Last week, for example, SCE announced a request for offers (RFO) seeking up to 50 megawatts of new distributed, renewable generation to help fill out this supply side of its portfolio. Orange County, like much of the Southern California coast, gets a lot of morning fog and cloud cover, which makes it hard for solar projects to compete against those located in California’s blue-sky inland regions. It’s also densely populated, which means that land for solar developments can be expensive and hard to find.  

“As you know, most of the solar we get offers for is not necessarily located in the urban area,” McAndrews said. “This is really a targeted solicitation. That allows us to compare bids to a very local targeted area -- not necessarily to something we’d get out in the desert area.” (SCE will hold a bidder's web conference on Dec. 2 to reveal more details on the 50-megawatt RFO, and participants are invited to register at scePRPrfo.accionpower.com.)
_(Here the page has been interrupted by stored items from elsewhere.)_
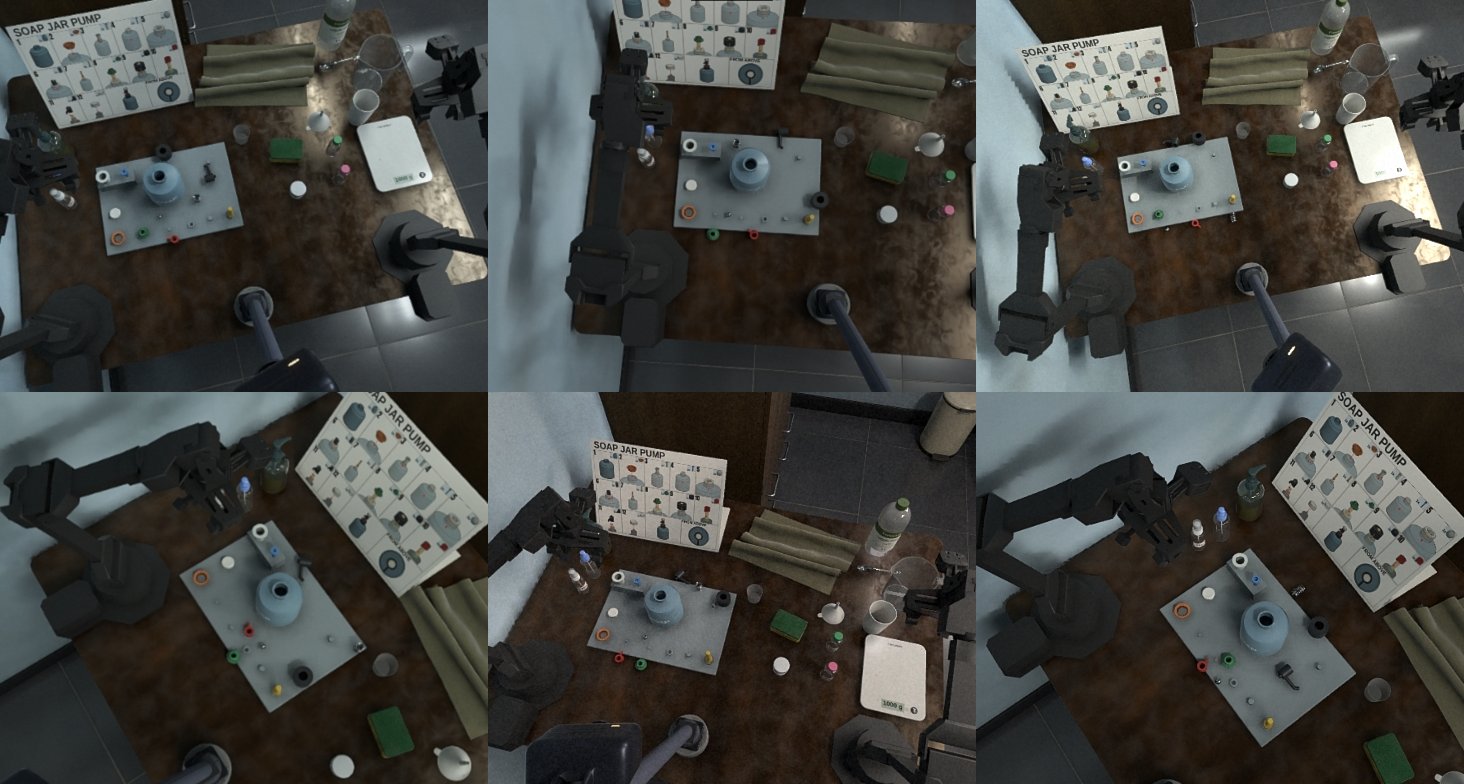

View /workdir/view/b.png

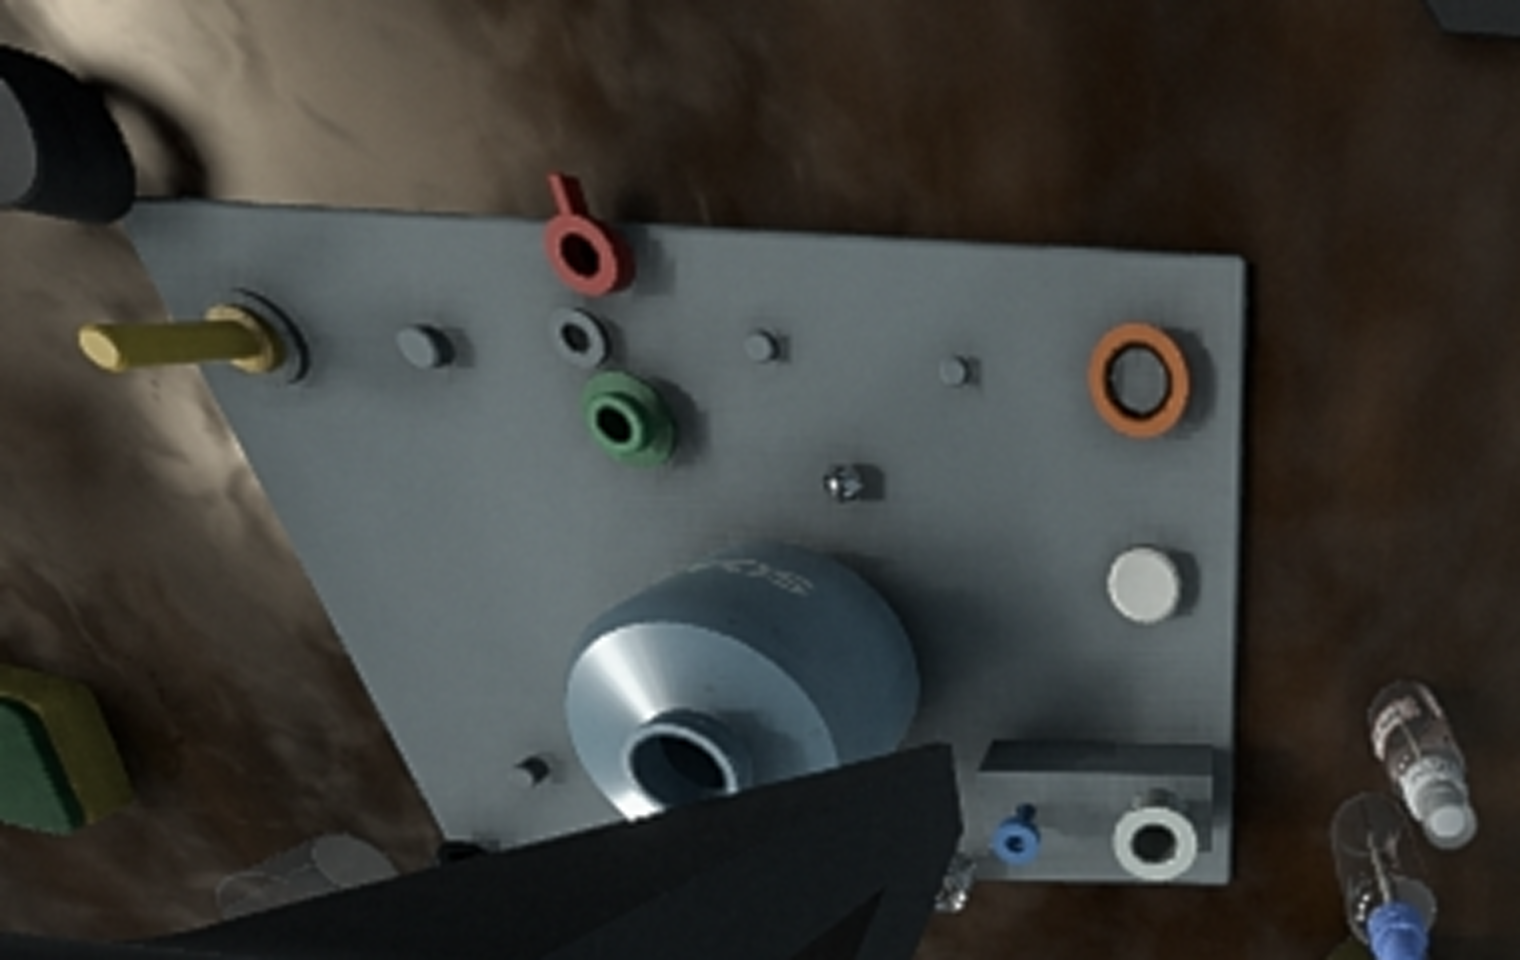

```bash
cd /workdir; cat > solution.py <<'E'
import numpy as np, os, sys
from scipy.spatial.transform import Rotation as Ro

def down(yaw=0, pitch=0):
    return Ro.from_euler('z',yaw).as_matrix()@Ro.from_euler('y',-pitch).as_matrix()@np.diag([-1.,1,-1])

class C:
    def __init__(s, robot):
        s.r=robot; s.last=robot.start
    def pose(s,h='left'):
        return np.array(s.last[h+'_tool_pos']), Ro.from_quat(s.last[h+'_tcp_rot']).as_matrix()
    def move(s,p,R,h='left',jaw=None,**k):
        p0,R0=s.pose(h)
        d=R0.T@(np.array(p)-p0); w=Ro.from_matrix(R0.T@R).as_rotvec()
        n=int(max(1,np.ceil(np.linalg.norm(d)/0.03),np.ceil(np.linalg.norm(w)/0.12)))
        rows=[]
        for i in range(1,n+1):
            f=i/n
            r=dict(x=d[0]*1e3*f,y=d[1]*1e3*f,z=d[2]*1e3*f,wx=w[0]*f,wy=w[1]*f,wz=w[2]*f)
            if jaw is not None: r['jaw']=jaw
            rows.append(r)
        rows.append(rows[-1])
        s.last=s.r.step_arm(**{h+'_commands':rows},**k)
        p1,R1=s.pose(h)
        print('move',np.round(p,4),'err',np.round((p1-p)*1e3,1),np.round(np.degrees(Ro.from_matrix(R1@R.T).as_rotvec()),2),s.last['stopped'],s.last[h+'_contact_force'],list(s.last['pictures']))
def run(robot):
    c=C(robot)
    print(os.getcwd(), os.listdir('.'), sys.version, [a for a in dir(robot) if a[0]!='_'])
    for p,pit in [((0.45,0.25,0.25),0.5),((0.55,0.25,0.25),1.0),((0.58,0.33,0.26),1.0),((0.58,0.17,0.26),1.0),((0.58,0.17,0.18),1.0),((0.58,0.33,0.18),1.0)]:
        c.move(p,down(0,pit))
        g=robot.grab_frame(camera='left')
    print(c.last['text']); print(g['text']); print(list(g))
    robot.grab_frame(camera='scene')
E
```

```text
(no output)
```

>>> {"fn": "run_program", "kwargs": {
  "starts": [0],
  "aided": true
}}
SCE has another critical reason to want more energy in southern Orange County. Last year’s closure of the 2.3-gigawatt San Onofre nuclear power plant forced it and neighboring utility San Diego Gas & Electric to look at what could happen if the coastal transmission corridor linked by that power plant were to go down, along with another big transmission line loss -- a so-called “N-1-1” event.

“I can tell you that, were there to be a transmission line that goes down in San Diego, and then another subsequent transmission line that goes down, there would be an excess power flow through these two substations,” McAndrews said. Things are stable today, but by 2022, “were nothing to be done, you could have the potential for overload.”

That means that all of SCE’s PRP project resources must be able to support these two substations in the case of such an N-1-1 event. A big part of the pilot will lie in collecting data on several unknowns around this process, like how many customers follow through on their promise to reduce energy use at critical times, and how often the region’s intermittent solar power generation happens to coincide with times the utility needs it to be there.

California is seeing the country’s fastest growth in customer-sited solar power, which could help fill in some of the region’s needs. But that could cause new problems, in the form of the “duck curve” -- the pattern of falling demand at midday, and steeply rising energy demand in later afternoon and early evening, that is bringing new grid management challenges to the region. SCE is working with state grid operator CAISO, as well as the California Public Utilities Commission (CPUC), to determine the rules for how distributed resources will be measured for these needs, she said.

“What energy do we need from them, how long do they have to perform, and at what frequency do they need to deliver? We’ve got a milestone in 2017, where we want to evaluate preferred resources performance and understand their ability,” she said, “and to acquire them and develop that pipeline to meet those 2020 needs.”

All of this data will be useful for helping SCE negotiate its path forward in the state’s emerging grid-edge landscape. California regulators are asking its investor-owned utilities to procure 1.3 gigawatts of grid energy storage by decade’s end, and to continue to bring more and more intermittent wind and solar power into their power mix. The CPUC is also asking SCE, SDG&E and Pacific Gas & Electric to integrate distributed energy assets into their $6-billion-per-year distribution grid operations and management plans.